In Trump’s and Powell’s lawsuits, there are roughly three types of evidence:
1. Eyewitness evidence that
(1) people voted illegally;
(2) ballots were counted in secret;
(3) ballots were forged, backdated, altered, or repeatedly run through counting machines;
(4) there was no signature verification or the machines were altered to fail; and
(5) campaign-watchers were blocked.
2. Expert witness data analysis showing that the pattern of votes (when and how mail-in ballots arrived, the number of votes relative to registered voters, etc.) are so anomalous that they could not happen naturally but had to have been altered by the fraud described in item 1, above, or by computer data manipulation.
3. Expert witness information about problems with voting machines (their origin, manufacture, vulnerabilities, etc.).
The extra wrinkle in this case is incontestable evidence that paper trails and electronic trails were deliberately destroyed.
To date, some courts (as, for example, this Obama judge) have said Trump has no evidence.
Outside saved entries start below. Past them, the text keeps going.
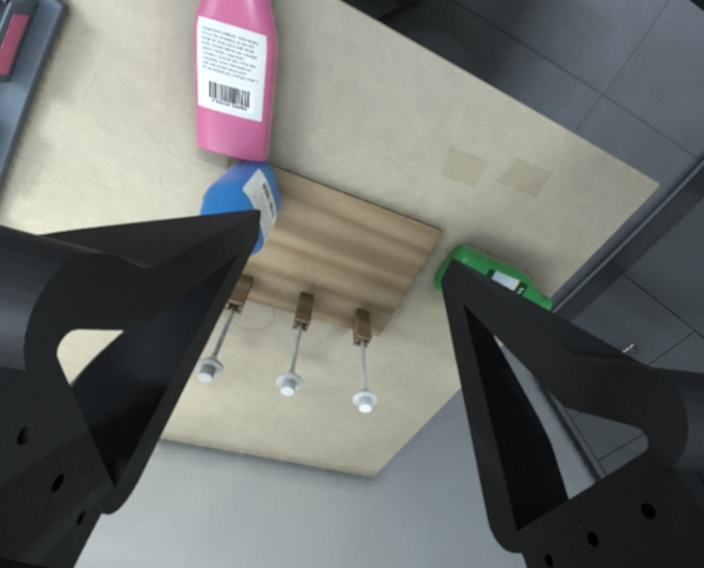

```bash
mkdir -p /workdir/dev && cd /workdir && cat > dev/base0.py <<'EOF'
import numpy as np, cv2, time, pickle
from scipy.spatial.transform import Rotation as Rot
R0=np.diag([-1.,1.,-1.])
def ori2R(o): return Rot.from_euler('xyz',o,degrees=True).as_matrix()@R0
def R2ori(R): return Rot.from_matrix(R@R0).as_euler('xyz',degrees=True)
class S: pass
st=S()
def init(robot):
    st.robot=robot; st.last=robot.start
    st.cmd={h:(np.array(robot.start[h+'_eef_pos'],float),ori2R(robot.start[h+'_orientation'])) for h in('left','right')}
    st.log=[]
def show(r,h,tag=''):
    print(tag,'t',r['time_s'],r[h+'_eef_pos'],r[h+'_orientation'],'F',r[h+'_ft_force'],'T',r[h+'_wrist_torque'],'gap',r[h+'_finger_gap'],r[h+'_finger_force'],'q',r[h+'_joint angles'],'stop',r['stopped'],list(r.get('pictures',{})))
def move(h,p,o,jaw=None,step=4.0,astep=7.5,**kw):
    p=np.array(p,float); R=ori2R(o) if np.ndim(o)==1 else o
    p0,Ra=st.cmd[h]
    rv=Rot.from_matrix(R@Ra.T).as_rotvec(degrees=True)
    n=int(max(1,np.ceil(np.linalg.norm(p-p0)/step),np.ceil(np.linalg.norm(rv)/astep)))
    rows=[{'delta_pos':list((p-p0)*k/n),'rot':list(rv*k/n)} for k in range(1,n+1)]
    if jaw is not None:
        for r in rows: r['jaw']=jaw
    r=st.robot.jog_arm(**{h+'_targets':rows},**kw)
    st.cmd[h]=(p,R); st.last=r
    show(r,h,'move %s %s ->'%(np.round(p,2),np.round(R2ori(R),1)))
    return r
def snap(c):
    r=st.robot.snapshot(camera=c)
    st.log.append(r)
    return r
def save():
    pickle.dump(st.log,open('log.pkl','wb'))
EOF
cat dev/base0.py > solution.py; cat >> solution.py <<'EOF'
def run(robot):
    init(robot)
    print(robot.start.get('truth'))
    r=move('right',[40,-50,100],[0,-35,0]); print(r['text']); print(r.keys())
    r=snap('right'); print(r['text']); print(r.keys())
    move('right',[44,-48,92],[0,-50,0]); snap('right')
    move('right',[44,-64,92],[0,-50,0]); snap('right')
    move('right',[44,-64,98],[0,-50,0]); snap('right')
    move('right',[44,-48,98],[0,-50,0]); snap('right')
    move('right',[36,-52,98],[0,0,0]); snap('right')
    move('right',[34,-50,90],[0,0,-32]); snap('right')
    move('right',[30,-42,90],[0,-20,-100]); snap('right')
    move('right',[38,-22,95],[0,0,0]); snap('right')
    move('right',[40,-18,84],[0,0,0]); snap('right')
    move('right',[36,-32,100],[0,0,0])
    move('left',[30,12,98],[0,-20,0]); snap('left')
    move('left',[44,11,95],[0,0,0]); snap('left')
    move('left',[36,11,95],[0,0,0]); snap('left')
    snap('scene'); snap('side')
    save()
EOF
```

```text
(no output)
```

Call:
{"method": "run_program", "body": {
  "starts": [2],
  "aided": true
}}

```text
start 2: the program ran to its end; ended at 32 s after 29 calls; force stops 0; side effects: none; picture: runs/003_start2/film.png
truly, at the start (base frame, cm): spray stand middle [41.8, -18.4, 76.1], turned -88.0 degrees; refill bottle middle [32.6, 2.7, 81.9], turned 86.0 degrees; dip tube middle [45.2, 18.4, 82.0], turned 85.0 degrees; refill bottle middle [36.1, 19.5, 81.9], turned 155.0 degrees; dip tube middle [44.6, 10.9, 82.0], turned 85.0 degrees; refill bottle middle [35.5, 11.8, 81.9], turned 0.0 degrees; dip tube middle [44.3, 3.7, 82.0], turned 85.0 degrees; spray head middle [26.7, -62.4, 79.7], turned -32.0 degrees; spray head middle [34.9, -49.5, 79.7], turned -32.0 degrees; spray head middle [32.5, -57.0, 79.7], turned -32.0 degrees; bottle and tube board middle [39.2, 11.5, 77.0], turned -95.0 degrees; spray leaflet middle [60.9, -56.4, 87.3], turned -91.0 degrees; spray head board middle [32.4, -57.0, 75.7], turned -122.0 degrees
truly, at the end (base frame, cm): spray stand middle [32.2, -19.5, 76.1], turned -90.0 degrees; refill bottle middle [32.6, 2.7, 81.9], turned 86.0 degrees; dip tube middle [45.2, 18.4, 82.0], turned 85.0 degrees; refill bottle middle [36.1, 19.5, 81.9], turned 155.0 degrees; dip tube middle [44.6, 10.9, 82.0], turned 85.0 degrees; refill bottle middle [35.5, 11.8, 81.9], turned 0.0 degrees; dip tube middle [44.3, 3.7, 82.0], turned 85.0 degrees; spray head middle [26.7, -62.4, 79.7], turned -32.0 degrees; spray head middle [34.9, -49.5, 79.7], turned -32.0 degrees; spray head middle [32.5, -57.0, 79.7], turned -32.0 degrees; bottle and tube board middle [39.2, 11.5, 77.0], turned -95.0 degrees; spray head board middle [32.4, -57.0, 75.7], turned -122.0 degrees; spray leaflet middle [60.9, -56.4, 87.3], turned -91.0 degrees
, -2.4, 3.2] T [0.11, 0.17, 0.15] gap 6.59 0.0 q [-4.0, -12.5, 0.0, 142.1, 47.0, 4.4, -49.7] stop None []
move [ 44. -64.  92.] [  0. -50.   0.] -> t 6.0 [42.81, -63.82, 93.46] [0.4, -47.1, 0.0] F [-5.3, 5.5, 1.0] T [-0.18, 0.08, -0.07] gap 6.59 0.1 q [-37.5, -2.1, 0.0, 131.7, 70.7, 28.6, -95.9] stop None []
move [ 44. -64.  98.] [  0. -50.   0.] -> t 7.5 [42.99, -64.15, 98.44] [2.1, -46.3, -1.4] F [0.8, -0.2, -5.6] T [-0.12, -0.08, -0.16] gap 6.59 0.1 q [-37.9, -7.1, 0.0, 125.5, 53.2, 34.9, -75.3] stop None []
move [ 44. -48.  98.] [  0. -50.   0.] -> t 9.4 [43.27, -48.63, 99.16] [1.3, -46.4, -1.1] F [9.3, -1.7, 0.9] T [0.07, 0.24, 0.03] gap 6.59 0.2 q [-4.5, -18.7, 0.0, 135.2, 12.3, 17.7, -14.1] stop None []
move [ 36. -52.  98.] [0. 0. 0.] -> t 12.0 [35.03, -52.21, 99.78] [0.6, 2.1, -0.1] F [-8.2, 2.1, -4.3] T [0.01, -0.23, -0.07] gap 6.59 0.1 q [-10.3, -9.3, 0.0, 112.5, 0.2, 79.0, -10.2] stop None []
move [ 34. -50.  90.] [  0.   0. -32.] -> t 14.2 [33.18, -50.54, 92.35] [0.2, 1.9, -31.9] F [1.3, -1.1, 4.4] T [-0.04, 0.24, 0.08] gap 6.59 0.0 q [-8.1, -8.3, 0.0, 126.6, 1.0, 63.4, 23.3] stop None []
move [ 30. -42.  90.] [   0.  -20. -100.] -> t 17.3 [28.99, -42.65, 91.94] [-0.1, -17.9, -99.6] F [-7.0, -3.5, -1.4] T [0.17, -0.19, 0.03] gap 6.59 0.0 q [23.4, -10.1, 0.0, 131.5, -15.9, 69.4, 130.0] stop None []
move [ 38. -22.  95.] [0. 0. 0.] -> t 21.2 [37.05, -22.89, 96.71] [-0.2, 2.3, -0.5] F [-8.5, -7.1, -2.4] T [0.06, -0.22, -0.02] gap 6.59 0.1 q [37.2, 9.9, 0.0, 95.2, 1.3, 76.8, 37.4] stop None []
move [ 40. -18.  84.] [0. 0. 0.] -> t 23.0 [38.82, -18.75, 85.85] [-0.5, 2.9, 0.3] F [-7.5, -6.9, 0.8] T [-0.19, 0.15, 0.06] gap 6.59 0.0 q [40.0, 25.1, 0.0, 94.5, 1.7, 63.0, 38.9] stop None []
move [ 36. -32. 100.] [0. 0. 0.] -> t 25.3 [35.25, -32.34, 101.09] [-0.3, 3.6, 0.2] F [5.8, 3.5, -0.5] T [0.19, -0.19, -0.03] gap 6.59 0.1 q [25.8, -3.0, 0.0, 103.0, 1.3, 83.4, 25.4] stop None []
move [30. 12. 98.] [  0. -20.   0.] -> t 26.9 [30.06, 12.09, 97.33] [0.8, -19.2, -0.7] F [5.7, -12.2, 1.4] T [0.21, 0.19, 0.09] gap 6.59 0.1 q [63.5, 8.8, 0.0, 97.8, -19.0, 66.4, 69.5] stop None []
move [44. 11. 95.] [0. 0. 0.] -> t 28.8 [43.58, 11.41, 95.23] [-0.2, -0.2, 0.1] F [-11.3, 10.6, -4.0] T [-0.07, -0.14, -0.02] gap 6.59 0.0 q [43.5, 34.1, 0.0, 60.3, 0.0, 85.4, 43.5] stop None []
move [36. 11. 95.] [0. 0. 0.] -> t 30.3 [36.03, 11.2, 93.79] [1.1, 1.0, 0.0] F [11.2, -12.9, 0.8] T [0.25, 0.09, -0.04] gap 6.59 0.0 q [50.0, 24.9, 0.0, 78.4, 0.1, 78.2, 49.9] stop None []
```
In fact, Trump has massive evidence for all three categories — and certainly enough to get the election fraud claims over the net onto Biden’s side.
The real question is about Biden’s return volley. He must prove either that the eyewitnesses, the mathematical experts, and the equipment experts lied or are mistaken, or he must provide a compelling counter-narrative to explain how he got more votes than Obama did in 2008
There is also the evidence presented that show the Pennsylvania mail-in ballots were unconstitutional.
I haven’t heard this asked before.
Why doesn’t the EVIL side have to prove their votes are legal ?
Tough to get absolute proof when Democrats block election observers and the Deep State won’t investigate any crimes against POTUS.
Because burden of proof is on the Plaintiff (civil cases) or the prosecutor (criminal cases). Defendant technically doesn't have to prove anything -- just throw enough doubt out there to plant a seed of doubt about the Plaintiff's or prosecutor's case.
RE: Pennsylvania mail-in ballots were unconstitutional.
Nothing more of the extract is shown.